A 19-year-old Sudbury teenager faces charges after serving a fellow teenager alcohol at a party thrown at his family’s Willis Road home. The 18-year-old guest later left the party and died in a one-vehicle Massachusetts car accident after the Mercedes-Benz SUV he was driving veered off the road and into the woods, the Boston Globe reports.
Depending on the state, Dram Shop and other laws permit a host of a private party or the owner of a bar or restaurant to be sued for negligence in over-serving liquor to a guest. Dram Shop is an old English term: Dram was a unit of measure used to serve liquor over the counter.

Law enforcement officials believe that the young man was speeding and intoxicated. He was not wearing a seat-belt and may have been on his cell phone prior to the crash. Both men are 2009 graduates of Lincoln-Sudbury Regional High School. If convicted under the social host law, the party host could be fined up to $2,000 and faces up to a year in jail.
The Center for Disease Control reports that every 45 minutes a person in the U.S. dies in an alcohol-related car accident and the cost drunk driving crashes exceeds $51 billion annually.
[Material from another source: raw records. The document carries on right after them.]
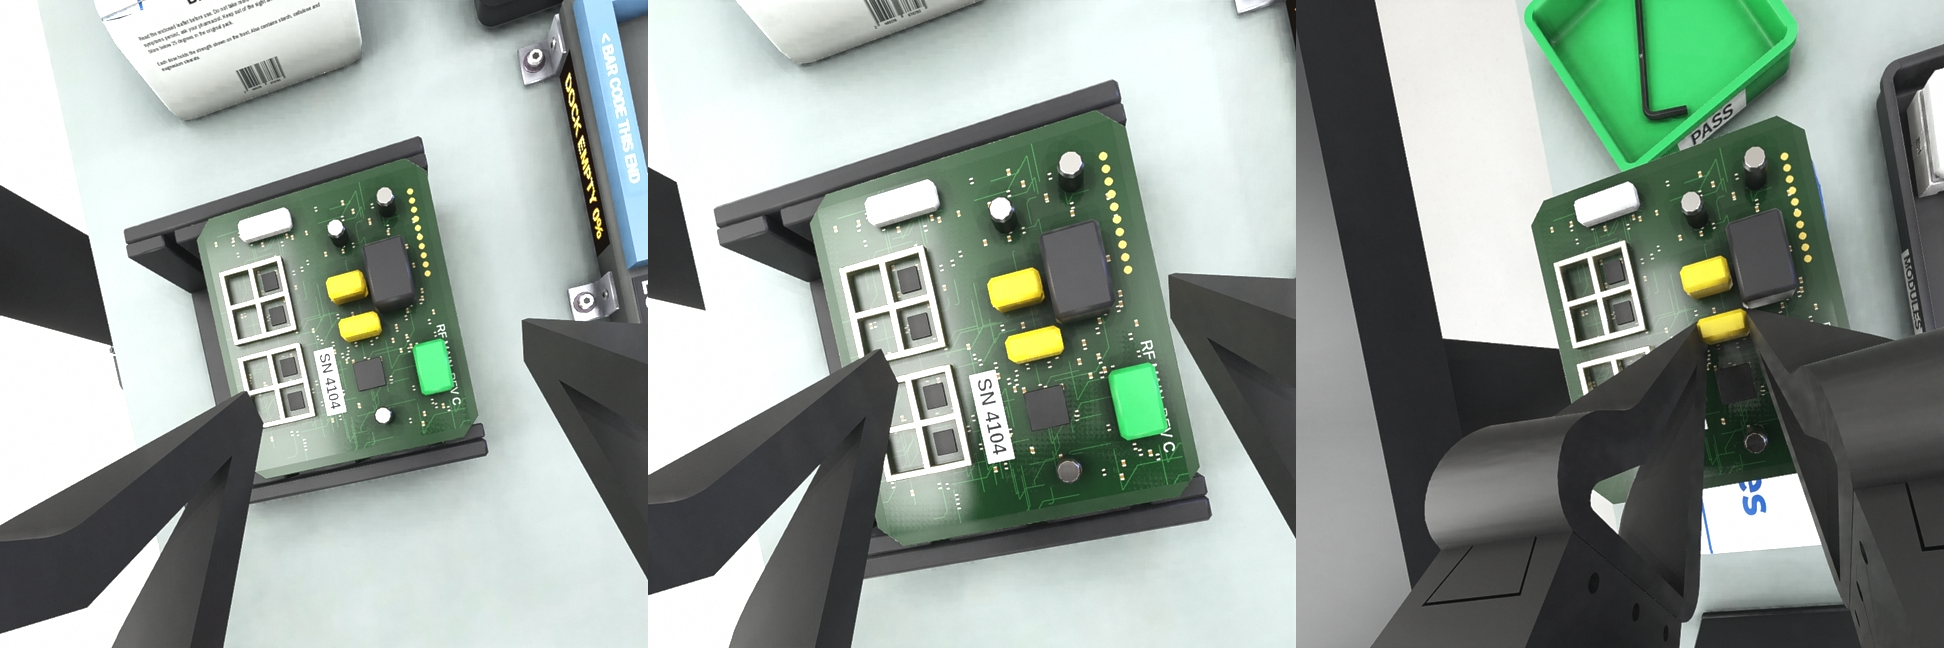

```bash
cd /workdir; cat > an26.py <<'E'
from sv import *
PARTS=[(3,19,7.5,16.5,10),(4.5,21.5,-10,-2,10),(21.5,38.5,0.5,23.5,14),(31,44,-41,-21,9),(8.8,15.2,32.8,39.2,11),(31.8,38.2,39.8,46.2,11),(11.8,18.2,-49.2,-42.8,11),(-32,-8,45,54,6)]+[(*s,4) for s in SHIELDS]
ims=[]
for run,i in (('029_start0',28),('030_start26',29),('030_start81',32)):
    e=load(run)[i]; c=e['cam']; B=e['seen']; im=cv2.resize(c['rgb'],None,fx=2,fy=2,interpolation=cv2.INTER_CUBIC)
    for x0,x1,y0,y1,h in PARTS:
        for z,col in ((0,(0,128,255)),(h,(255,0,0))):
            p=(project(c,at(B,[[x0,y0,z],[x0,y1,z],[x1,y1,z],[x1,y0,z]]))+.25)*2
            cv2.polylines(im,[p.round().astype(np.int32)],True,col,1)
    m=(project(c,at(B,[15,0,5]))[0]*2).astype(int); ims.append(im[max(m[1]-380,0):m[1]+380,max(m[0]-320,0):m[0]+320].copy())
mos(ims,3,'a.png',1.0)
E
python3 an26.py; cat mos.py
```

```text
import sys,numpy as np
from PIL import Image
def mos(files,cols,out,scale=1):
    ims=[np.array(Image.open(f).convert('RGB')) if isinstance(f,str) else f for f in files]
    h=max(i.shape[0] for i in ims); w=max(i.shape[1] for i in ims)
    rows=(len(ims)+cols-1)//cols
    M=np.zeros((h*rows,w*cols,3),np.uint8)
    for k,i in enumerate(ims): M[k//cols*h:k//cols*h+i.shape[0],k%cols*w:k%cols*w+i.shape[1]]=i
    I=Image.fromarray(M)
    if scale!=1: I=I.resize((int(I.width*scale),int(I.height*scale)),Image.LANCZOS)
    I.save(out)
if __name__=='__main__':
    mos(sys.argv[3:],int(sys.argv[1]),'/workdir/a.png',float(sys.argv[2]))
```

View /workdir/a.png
In 2008, nearly one-third of all traffic fatalities – claiming 11,773 lives – were caused by alcohol-related car accidents. During the same time frame, more than 1.4 million drivers were charged with DUI, representing less than one percent of the 159 million incidents of self-reported alcohol-impaired driving among U.S. adults each year.
Despite a downward trend from 2008-2009 in Massachusetts fatal car accidents; there were still 698 fatalities, of which 228 – one-third – involved alcohol, the National Highway Traffic Safety Administration reports.